Os autistas, muitas vezes, podem tudo o que outros podem, mas provavelmente irão aprender de um modo diferente, mais lenta ou rapidamente. Seja criativo. Ouse experimentar. Relaxe. Aprecie as oportunidades que esta criança lhe oferece. Pais, esqueçam o sofrimento e visualizem um futuro feliz. Pergunte-se o que é mais importante no momento. Siga sua intuição. Professores, agradeçam a oportunidade de poderem lembrar o porquê de terem escolhido a profissão: a missão (desafio) de ensinar.
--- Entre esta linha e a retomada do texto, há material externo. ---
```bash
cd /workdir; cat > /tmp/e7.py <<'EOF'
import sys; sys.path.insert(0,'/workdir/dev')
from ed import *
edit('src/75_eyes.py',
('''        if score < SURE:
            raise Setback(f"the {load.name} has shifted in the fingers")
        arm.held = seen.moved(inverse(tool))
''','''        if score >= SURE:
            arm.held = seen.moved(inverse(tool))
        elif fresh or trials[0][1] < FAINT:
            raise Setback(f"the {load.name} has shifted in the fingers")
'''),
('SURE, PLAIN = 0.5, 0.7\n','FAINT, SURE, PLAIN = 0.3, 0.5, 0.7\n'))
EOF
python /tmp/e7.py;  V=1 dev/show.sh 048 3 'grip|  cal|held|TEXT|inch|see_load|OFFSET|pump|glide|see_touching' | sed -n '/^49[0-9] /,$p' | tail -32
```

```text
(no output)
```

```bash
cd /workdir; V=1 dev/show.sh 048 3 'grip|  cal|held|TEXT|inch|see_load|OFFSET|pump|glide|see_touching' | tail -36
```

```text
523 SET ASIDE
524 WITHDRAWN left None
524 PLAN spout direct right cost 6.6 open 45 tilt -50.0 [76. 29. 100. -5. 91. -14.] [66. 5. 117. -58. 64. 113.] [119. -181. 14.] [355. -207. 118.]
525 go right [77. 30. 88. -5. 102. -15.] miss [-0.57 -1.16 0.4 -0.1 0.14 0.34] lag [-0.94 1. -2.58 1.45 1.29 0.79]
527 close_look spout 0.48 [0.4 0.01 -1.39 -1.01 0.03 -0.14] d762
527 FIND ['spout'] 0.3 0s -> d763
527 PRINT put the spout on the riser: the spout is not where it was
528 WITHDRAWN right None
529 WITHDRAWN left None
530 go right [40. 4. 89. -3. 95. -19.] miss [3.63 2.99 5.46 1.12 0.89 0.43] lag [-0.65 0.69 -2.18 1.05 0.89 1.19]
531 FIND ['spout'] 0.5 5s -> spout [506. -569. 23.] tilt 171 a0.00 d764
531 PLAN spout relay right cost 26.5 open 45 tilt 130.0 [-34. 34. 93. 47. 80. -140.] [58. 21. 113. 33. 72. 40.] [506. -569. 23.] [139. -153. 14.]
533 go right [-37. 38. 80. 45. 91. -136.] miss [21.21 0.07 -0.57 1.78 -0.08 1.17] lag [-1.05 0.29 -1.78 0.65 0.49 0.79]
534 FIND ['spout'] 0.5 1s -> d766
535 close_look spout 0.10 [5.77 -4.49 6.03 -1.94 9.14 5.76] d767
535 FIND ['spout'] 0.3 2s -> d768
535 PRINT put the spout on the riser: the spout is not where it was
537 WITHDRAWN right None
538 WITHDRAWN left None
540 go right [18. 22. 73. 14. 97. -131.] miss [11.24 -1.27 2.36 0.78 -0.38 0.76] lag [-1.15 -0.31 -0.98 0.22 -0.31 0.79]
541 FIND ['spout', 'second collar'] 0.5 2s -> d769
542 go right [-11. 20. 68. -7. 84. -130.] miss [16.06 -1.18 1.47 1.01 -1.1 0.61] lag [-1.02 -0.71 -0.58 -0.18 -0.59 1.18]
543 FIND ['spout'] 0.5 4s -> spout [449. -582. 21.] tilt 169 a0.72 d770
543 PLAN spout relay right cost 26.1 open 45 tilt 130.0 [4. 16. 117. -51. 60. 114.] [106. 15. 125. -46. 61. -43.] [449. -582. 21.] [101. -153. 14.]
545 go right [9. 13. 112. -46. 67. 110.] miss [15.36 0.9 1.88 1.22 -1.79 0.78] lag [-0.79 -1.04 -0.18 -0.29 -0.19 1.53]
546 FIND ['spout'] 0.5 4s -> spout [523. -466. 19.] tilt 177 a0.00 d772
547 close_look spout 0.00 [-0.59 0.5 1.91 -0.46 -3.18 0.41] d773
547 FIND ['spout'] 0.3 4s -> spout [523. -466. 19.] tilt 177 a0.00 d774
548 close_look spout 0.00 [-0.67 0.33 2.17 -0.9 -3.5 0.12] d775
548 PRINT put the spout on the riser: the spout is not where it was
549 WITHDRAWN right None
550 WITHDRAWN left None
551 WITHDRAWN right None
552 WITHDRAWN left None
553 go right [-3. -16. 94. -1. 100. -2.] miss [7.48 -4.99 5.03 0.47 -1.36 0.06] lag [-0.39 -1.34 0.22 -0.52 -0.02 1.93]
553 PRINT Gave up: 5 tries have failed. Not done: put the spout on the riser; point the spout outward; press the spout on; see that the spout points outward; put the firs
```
Médicos e terapeutas, não condenem o autista antes dele ter tido a chance de crescer no seu próprio tempo. Quando derem o diagnóstico, ou tratarem de um autista, enumerem suas qualidades, ao invés de computarem somente suas limitações. Ousem escapar do paradigma do autismo como doença ou deficiência.  

As principais limitações dos autistas são consequência de suas comorbidades (síndromes, doenças ou distúrbios que podem ter alem do autismo): hiperatividade, depressão, ansiedade, Transtorno Obsessivo Compulsivo (TOC), bipolaridade, Transtorno Opositor Desafiador, Transtorno Sensorial, etc.  

O autista pode ser uma pessoa feliz e ter uma qualidade de vida muito boa, independente do seu nível de funcionamento.  O autista também conta com você para que isso aconteça. Quando vir um autista, não sinta pena; pergunte se pode ajudar, elogie o que ele faz de bom, não julgue, não desista de falar com ele, caso não olhe nos seus olhos – não é falta de educação: ele pode estar processando o que você diz e olhar nos seus olhos pode atrapalhar este processo. Não pense que ele tem uma deficiência intelectual caso não fale; ele pode saber mais do que você, apesar da ausência da fala. Ao mesmo tempo, não o superestime caso fale muito bem; ele pode ter um grande desafio interno (medo ou depressão). No autismo, muita coisa não é o que parece.  

Espero que o leitor tenha apreciado as informações e que lembre-se delas no próximo contato com um autista.